Alberto Gatti: The idea of the creative re-utilization center is a call to use the characteristic know-how of our territory. The new generations will have to learn to manage the ecology. ReMidaBiella valorizes our territory, not only in terms of sustainable development, but by stimulating the creation of contacts between operators and users in environmental education and teaching. The presence of all the institutions bears witness to the fact that the project’s aims are most certainly common to all, as is our commitment to it.
The project envisages two organizational structures: a store-emporium, a workshop and a multifunctional open space for concerts, events, installations, workshops and shows.

The warehouse organization is based on the model provided by Reggio Emilia: the waste and reject products from industry collected in the companies taking part in the initiative are selected, exhibited and made available to the user for educational and creative uses.
Domestic and any other refuse from private sources is excluded.

To highlight the particular nature of the Biella district’s industry, a specific department will be established, dedicated to the textile industry and its associated activities.

Different kinds of materials will be collected: paper, wood, string, leather, glass, plexiglas, yarns, fabrics, haberdashery, plastic, rubber, wallpaper, sponge, carpet, metal, packaging...

The workshop is a space designed to accommodate the center’s activities.

One of the activities involves organizing ReMidaDays: special days for transforming the city’s streets and squares and involve young and old in the realization of an event bringing together all the projects shared by schools, institutions, individual citizens and cultural associations, emphasizing to the commitment and role of the companies involved.

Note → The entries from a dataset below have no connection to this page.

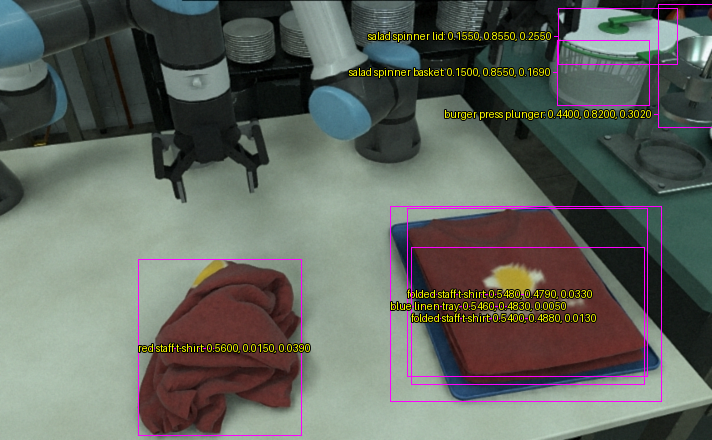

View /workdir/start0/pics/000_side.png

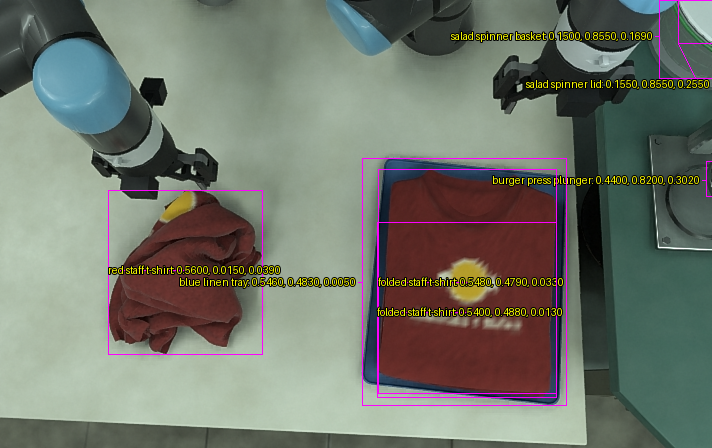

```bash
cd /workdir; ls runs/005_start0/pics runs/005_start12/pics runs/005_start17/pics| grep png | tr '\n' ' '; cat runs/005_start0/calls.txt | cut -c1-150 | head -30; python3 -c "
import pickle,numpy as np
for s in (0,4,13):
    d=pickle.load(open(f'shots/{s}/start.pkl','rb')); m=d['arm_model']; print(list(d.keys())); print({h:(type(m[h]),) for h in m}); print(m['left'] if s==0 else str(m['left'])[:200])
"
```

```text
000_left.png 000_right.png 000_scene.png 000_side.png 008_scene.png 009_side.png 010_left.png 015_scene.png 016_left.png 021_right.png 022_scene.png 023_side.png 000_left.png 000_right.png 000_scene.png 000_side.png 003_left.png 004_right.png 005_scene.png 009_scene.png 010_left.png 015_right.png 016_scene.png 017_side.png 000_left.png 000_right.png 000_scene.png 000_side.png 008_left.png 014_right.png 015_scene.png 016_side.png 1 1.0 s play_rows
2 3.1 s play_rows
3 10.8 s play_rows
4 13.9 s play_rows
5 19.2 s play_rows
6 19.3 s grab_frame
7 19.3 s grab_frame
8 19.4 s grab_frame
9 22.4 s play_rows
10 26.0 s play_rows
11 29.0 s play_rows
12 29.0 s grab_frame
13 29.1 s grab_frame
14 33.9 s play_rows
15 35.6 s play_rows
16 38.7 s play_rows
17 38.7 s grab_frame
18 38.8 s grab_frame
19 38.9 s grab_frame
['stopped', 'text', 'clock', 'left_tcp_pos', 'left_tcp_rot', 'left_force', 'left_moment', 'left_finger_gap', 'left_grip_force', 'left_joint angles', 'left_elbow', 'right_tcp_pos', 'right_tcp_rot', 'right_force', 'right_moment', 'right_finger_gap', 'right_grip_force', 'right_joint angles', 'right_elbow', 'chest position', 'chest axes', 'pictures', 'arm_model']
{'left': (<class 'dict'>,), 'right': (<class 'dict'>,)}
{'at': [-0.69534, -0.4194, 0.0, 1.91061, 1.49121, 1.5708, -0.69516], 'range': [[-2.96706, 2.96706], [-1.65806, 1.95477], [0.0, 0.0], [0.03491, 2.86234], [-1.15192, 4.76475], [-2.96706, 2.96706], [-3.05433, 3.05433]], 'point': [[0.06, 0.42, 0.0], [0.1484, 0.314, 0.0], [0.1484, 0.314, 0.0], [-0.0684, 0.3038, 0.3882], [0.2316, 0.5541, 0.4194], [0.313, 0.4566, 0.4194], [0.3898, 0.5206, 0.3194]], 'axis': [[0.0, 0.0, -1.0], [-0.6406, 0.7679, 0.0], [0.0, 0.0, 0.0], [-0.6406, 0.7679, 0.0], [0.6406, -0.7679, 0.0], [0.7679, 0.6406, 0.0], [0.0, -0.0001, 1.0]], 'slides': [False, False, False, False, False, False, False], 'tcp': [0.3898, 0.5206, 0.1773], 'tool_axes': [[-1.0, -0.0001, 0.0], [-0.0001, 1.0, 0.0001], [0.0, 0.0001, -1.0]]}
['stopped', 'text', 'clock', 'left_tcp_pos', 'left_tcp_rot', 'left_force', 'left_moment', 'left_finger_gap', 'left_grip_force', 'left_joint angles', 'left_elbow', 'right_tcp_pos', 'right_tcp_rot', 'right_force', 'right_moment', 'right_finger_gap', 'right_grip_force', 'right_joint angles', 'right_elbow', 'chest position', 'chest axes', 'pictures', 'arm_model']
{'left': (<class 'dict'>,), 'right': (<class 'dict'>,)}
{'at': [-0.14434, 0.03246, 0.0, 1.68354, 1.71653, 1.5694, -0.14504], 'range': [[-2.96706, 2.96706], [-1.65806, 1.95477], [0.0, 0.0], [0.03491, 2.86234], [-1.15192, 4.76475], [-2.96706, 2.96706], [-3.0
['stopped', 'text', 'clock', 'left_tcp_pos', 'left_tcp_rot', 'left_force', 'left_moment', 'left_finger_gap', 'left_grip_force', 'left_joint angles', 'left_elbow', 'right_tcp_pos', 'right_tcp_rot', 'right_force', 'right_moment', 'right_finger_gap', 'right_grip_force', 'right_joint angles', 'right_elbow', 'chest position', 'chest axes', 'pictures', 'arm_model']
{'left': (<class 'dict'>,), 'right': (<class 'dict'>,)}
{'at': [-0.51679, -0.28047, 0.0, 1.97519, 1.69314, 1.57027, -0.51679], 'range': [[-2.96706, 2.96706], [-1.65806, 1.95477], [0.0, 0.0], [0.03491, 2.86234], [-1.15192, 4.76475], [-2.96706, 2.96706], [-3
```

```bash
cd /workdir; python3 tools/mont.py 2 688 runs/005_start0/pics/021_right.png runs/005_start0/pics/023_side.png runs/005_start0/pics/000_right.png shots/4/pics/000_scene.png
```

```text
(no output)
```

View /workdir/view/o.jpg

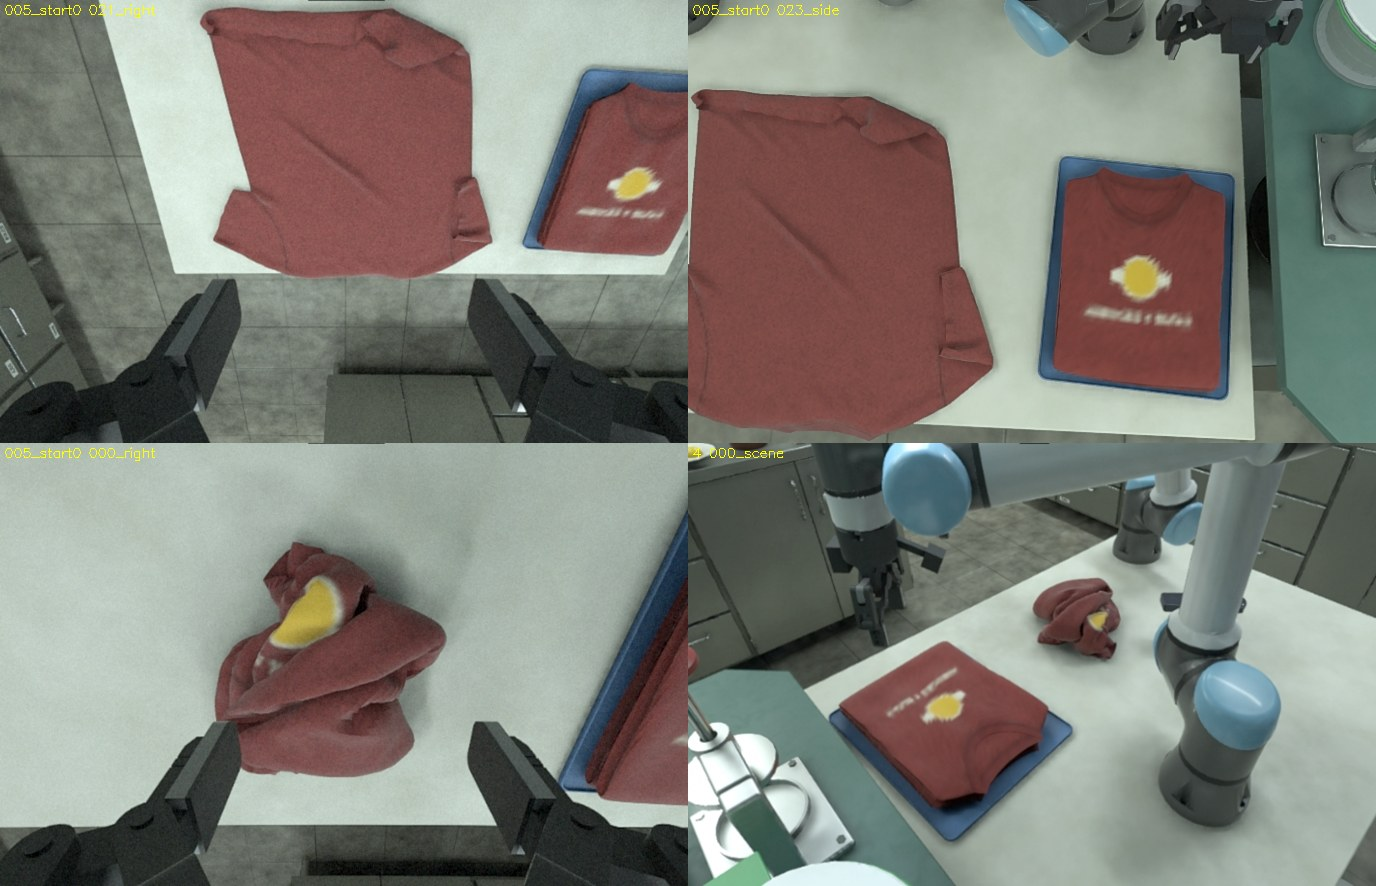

The other activities of ReMidaBiella, in collaboration with the Cittadellarte Education Department, include environmental education projects, training courses for teachers, operators and educators, didactic workshops for scholars and workshops on the theme of creative recycling open to all, with the collaboration of artists and craftsmen.

The user base is mixed: from teachers to scholars of all orders and levels, to cooperatives and social, touristic, cultural and environmental associations and institutions for the elderly.